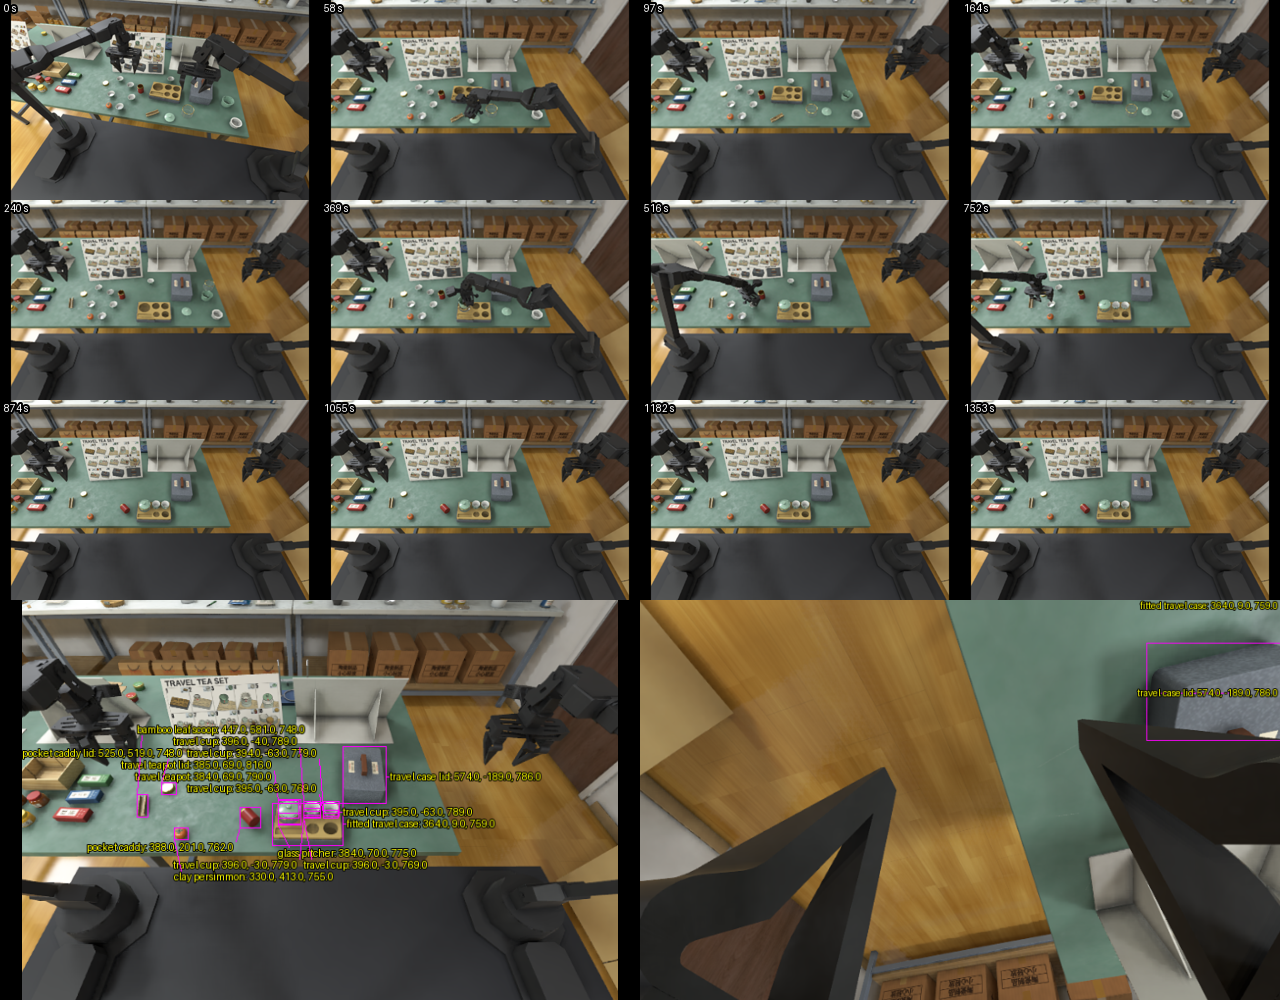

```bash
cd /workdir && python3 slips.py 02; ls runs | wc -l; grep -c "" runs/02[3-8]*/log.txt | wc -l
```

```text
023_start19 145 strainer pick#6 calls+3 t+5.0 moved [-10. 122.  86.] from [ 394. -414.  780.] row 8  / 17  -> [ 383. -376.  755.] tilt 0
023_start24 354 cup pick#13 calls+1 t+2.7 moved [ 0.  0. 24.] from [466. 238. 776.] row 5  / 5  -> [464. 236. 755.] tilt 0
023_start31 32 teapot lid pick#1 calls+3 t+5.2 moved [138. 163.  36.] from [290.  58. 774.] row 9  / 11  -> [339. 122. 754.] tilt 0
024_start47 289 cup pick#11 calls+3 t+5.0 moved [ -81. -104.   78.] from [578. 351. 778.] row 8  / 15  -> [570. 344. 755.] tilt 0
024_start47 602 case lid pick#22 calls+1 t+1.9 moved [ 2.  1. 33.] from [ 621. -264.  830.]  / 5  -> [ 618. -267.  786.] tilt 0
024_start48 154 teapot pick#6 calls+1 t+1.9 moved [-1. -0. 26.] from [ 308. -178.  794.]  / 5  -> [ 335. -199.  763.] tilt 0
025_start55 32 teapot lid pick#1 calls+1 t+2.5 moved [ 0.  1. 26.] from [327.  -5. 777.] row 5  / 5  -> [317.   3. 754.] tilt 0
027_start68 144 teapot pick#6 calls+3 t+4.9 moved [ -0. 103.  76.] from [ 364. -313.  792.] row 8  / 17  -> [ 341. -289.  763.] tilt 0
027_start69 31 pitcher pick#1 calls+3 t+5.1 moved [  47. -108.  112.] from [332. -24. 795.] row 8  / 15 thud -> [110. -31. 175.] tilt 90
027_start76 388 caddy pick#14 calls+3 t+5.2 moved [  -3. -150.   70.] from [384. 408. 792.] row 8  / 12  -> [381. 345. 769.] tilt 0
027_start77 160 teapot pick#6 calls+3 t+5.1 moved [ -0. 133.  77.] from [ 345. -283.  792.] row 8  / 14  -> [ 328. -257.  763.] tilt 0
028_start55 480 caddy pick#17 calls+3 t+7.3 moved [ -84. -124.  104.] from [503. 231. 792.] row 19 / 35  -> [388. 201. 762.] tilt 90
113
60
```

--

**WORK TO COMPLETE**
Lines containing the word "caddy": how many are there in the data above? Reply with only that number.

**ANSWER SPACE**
2